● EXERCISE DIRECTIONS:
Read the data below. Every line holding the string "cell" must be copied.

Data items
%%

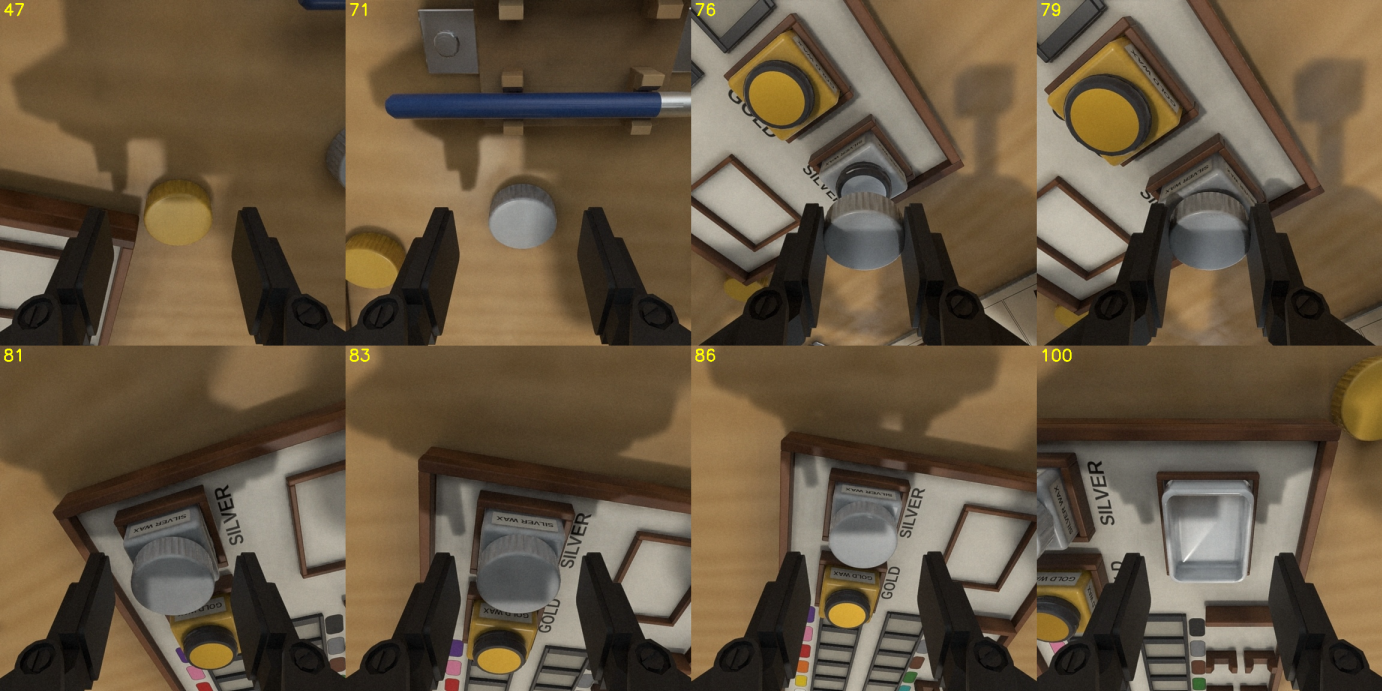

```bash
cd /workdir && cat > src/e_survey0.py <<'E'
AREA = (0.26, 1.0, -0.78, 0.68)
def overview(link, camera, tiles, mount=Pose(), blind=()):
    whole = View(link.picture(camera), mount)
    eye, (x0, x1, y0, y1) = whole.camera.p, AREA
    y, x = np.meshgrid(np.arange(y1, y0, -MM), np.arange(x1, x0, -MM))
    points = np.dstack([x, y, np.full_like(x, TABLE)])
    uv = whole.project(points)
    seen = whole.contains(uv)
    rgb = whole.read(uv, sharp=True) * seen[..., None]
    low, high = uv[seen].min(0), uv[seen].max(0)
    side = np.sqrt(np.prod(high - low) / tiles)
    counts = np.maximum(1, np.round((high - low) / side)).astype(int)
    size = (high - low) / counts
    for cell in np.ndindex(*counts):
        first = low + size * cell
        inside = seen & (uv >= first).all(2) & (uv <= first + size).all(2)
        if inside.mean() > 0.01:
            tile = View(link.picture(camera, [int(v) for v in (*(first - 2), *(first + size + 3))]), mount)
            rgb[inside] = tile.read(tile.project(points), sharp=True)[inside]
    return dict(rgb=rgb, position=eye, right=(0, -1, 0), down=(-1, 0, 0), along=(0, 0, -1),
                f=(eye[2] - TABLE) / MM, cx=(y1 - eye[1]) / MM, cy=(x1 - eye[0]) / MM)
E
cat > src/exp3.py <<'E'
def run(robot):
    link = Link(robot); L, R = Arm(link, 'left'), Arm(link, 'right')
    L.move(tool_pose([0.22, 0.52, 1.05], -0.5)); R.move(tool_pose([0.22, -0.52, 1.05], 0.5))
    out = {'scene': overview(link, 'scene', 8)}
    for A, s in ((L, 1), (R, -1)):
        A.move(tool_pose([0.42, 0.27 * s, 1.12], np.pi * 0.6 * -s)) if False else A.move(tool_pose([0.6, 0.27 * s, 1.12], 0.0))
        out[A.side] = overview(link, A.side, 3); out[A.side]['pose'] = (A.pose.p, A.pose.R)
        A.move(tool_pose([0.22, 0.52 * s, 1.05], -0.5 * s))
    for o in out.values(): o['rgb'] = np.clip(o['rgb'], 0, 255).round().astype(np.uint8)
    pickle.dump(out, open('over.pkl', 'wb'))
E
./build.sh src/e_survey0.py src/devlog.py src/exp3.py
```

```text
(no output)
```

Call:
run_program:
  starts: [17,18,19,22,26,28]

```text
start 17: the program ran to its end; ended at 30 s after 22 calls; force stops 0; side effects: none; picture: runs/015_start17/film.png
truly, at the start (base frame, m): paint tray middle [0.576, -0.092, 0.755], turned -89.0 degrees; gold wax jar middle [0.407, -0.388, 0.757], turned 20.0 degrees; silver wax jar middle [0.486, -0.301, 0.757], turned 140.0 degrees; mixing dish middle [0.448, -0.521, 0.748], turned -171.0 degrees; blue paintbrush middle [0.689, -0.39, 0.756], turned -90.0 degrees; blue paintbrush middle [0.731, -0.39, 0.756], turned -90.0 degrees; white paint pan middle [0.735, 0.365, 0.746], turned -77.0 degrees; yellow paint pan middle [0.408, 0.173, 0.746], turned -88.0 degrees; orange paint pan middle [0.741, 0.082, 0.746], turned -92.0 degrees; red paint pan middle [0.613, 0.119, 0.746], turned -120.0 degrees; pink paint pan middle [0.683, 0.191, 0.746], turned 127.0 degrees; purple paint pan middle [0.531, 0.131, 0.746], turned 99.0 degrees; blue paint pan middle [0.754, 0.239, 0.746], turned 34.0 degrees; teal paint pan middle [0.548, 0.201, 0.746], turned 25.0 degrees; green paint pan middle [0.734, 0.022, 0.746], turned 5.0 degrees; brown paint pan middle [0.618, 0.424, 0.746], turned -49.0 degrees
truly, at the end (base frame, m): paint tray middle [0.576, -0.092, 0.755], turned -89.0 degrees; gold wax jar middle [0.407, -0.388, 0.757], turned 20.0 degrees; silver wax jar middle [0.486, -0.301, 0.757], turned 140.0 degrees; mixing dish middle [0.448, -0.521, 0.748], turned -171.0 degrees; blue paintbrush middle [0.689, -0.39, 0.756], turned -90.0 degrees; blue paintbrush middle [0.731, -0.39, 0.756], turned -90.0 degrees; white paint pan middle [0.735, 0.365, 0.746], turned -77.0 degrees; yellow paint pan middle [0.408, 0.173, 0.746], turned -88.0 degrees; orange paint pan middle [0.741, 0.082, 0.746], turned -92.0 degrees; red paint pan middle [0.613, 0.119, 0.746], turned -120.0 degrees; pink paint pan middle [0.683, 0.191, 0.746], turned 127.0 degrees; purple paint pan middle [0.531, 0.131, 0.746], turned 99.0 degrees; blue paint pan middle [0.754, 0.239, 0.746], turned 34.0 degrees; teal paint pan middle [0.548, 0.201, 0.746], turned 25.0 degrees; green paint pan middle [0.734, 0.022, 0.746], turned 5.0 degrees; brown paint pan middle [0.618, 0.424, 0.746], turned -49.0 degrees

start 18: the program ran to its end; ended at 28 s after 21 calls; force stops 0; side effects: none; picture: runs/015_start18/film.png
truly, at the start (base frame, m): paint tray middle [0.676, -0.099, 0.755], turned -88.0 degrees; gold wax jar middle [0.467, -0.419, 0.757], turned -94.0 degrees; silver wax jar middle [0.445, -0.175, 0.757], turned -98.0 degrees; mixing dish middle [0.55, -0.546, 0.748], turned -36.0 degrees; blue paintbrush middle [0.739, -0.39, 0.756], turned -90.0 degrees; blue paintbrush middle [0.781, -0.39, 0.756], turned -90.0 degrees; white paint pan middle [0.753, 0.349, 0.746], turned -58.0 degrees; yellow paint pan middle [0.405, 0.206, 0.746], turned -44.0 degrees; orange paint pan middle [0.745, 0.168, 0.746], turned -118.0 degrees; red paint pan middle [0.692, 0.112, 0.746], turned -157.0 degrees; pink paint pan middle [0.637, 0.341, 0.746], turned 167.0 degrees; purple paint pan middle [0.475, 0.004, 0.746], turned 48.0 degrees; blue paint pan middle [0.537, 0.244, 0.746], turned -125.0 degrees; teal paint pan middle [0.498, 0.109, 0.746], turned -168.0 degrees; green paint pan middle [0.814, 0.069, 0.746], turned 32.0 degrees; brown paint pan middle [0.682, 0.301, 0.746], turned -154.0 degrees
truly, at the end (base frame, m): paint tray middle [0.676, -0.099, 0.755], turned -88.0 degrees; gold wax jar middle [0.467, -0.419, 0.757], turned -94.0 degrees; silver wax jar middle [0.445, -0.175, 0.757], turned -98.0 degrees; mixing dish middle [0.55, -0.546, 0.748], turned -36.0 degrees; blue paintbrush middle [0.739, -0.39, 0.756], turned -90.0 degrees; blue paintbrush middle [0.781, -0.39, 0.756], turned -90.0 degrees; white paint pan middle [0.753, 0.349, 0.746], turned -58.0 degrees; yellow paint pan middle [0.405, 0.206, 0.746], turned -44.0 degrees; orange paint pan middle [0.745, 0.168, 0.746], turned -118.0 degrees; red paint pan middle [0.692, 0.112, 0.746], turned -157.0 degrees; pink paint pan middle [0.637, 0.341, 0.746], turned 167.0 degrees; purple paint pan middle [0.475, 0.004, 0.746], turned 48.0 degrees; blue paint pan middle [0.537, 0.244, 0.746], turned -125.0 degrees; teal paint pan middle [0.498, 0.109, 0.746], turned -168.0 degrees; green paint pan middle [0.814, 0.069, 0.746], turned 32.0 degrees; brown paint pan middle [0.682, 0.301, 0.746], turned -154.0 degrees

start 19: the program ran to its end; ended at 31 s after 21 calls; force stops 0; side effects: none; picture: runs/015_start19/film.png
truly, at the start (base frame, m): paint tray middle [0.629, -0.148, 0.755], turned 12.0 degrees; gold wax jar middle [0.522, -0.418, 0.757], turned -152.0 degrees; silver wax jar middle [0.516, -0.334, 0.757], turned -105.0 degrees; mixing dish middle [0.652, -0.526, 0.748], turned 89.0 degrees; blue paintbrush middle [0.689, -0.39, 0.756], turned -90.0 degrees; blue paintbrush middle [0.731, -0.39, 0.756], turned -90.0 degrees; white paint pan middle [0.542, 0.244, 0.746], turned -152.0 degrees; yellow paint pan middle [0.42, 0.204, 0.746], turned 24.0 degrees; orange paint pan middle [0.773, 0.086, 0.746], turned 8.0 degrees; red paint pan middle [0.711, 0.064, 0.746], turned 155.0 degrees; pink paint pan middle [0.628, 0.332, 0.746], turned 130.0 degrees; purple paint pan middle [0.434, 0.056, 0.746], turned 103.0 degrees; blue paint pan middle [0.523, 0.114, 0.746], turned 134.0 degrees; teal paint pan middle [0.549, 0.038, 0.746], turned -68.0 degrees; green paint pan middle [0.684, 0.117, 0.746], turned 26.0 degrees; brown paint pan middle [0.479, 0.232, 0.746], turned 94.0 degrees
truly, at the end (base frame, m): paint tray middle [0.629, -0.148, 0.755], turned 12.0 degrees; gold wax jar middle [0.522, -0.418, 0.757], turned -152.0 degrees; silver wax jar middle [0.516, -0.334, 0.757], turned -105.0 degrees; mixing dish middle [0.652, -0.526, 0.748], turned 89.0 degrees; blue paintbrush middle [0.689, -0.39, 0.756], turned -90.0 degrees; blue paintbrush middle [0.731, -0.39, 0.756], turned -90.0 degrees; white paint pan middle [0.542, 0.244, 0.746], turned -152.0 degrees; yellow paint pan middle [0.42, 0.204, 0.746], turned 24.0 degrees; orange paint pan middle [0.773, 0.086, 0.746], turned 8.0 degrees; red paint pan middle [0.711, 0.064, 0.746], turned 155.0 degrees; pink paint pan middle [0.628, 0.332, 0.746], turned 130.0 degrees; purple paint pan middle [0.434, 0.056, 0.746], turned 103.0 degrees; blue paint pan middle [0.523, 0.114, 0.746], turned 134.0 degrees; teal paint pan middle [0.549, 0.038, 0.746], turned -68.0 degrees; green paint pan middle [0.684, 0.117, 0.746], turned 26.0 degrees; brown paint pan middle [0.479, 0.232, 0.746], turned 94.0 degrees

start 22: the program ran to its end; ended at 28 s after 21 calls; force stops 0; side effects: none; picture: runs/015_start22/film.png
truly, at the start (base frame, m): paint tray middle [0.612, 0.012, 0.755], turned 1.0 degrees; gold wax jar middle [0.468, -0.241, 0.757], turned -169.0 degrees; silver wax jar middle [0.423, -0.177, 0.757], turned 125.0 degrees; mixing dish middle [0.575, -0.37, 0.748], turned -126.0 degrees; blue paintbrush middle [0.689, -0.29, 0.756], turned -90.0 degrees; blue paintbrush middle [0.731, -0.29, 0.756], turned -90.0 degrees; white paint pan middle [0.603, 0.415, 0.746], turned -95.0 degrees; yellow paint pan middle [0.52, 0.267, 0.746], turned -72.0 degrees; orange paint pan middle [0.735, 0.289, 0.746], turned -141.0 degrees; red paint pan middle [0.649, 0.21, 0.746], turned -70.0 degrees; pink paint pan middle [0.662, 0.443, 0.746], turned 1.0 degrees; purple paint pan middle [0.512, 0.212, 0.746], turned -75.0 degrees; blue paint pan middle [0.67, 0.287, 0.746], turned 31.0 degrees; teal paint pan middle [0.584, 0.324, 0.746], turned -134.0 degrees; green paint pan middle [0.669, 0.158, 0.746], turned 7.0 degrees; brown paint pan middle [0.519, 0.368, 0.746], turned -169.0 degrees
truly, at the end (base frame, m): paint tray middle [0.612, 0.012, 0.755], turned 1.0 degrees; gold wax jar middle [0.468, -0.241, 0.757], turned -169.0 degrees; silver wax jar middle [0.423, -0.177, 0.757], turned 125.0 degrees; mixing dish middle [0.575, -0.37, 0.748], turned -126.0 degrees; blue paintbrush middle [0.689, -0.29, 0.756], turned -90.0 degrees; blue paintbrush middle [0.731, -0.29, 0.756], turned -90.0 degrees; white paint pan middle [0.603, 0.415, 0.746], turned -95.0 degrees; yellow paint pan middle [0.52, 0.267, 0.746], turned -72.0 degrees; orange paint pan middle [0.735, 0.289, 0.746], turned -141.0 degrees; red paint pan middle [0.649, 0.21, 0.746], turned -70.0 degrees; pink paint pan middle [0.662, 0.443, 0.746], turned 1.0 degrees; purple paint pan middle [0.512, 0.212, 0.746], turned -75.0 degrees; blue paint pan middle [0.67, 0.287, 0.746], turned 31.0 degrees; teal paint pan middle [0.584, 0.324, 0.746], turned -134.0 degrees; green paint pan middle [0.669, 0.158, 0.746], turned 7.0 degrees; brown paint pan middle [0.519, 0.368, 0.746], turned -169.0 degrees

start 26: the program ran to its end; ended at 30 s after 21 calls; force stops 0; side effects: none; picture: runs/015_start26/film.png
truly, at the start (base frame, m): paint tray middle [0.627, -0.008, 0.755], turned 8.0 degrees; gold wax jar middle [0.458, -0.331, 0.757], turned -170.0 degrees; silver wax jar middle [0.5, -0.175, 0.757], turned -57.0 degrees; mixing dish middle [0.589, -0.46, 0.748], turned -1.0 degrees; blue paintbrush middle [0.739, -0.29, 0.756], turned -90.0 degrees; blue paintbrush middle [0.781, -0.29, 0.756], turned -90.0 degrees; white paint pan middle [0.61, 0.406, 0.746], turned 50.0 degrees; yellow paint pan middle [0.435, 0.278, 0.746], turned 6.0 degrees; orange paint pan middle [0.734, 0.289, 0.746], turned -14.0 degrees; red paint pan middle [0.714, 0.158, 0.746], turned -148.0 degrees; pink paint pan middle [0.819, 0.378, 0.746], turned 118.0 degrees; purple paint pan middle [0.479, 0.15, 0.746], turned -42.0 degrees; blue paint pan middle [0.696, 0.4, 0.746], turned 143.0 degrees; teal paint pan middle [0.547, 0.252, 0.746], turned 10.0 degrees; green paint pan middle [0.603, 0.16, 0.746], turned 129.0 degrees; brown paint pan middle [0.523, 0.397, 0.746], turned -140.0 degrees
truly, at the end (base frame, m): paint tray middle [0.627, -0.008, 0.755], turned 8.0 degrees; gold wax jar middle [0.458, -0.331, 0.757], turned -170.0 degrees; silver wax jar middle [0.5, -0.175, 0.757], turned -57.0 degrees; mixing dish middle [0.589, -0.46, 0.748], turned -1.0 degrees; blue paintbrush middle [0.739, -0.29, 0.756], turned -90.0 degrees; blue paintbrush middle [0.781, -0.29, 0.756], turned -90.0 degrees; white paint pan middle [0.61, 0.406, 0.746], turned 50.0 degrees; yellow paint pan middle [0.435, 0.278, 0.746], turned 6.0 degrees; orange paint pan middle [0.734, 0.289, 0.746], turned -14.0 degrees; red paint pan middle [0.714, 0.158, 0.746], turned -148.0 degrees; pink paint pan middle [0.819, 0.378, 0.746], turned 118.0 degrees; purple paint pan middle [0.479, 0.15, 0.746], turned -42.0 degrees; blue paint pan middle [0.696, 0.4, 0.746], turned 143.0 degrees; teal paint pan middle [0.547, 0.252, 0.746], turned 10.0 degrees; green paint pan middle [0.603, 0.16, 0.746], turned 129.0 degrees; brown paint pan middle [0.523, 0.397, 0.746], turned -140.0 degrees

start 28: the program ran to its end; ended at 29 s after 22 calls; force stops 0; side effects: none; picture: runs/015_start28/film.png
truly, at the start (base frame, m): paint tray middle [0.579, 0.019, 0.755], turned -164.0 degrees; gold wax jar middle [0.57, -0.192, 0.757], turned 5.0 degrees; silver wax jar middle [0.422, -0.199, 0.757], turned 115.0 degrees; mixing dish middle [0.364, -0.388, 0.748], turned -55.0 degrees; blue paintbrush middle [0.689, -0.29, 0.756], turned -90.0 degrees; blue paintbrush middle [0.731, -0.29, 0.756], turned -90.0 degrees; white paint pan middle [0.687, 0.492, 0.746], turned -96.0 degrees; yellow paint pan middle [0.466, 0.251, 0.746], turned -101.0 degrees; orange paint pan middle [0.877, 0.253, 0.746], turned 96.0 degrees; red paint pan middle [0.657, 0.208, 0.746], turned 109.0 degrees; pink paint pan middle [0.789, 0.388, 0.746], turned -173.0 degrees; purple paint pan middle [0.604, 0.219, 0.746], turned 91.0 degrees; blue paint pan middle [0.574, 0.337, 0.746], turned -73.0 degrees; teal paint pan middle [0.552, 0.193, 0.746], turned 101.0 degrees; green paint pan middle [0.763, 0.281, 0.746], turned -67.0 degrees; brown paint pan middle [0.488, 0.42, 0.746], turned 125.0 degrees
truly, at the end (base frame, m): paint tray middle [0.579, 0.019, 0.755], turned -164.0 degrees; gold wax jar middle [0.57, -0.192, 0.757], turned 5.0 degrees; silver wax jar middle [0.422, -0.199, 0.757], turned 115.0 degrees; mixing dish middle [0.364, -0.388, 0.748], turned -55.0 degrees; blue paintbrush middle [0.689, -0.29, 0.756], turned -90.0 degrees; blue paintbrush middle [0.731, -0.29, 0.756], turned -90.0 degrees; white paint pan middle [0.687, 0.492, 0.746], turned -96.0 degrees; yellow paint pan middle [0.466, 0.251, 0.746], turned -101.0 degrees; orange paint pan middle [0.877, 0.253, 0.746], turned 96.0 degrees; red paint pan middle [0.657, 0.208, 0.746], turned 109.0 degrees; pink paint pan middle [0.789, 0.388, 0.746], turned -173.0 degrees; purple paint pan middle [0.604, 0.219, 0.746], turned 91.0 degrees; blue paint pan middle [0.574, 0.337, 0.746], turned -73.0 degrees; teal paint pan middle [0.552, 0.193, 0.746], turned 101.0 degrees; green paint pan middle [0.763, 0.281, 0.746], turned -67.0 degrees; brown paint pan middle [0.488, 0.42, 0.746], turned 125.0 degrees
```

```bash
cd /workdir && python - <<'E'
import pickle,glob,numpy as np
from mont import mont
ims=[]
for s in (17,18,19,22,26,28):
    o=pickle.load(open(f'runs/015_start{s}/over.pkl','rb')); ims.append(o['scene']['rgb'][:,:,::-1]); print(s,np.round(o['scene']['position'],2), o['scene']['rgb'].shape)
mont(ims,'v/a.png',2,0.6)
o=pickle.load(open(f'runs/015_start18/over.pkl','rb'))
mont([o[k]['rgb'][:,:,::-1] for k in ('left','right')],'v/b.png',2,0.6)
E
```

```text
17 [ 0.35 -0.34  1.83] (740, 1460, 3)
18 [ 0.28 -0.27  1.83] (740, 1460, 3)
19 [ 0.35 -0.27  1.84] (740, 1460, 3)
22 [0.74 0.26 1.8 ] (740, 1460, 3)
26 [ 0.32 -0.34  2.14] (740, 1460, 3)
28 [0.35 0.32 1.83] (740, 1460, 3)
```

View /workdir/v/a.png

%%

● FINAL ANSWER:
    for cell in np.ndindex(*counts):
        first = low + size * cell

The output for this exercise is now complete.